If you build your identity on being liberal, you will despise illiberal people. If you build your identity on being law-abiding, you will despise "law-breakers". Only if you build your identity on God, a God who loves you with an everlasting love despite your weaknesses and flaws, a God who will tear himself apart to make you whole, will you be completely incapable of despising anyone.

Sunday, October 15, 2006

Oscar Wilde: Come down, O Christ, and help me!

I have nothing to declare except my genius.
Remark at the New York Customs, Jan. 3, 1882.

E Tenebris

COME down, O Christ, and help me! reach thy hand,
For I am drowning in a stormier sea
Than Simon on thy lake of Galilee:
The wine of life is spilt upon the sand,
My heart is as some famine-murdered land
Whence all good things have perished utterly,
And well I know my soul in Hell must lie
If I this night before God’s throne should stand.
‘He sleeps perchance, or rideth to the chase,
Like Baal, when his prophets howled that name
From morn to noon on Carmel’s smitten height.’
Nay, peace, I shall behold, before the night,
The feet of brass, the robe more white than flame,
The wounded hands, the weary human face.

It is hard to believe that these are all words uttered by the same man.

I have been a big fan of Oscar Wilde ever since we did The Importance of Being Earnest back in secondary school.

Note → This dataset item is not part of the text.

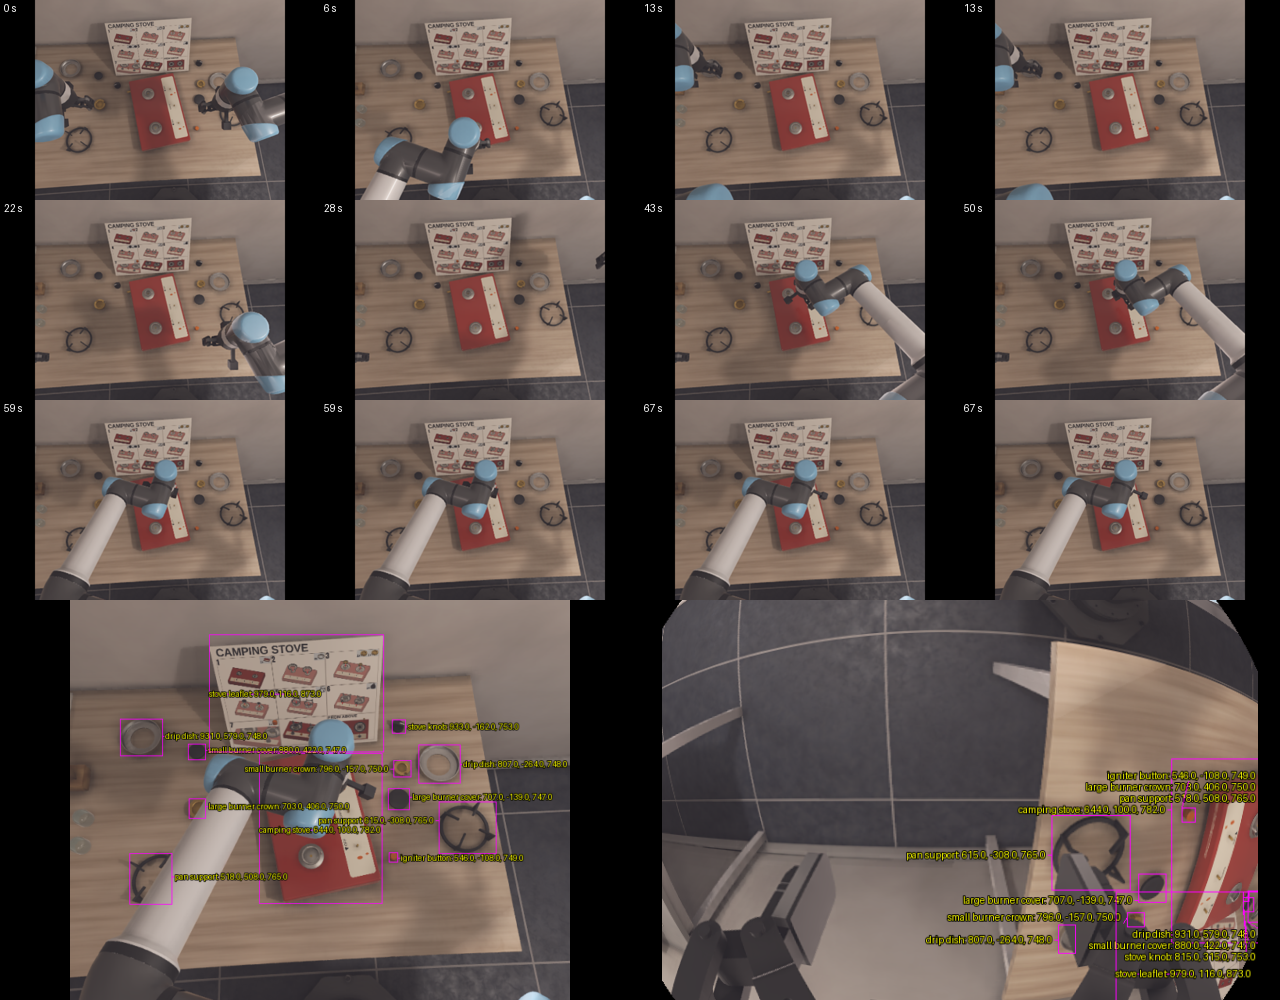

His effortless wit and his literary genius captured my imagination. I read all of his plays and as much as I could about his life. A few years later when I found myself at Oxford I got to see Wilde's old rooms at Magdalen College (they are still being used as student accomodation and a friend of a friend had the good fortune of having been given those very rooms). I also managed to catch a wonderful production of A Woman of No Importance in London.

Wilde's own words in De Profundis (his last work of prose, written while he was still in prison) would sound horribly pompous if not for the fact that they are largely true and that he has indeed persisted as one of the literary giants of his time.

I was a man who stood in symbolic relations to the art and culture of my age. I had realised this for myself at the very dawn of my manhood, and had forced my age to realise it afterwards...

The gods had given me almost everything. I had genius, a distinguished name, high social position, brilliancy, intellectual daring: I made art a philosophy, and philosophy an art: I altered the minds of men and the colours of things: there was nothing I said or did that did not make people wonder: ... drama, novel, poem in rhyme, poem in prose, subtle or fantastic dialogue, whatever I touched I made beautiful in a new mode of beauty: to truth itself I gave what is false no less than what is true as its rightful province, and showed that the false and the true are merely forms of intellectual existence. I treated Art as the supreme reality, and life as a mere mode of fiction: I awoke the imagination of my century so that it created myth and legend around me: I summed up all systems in a phrase, and all existence in an epigram.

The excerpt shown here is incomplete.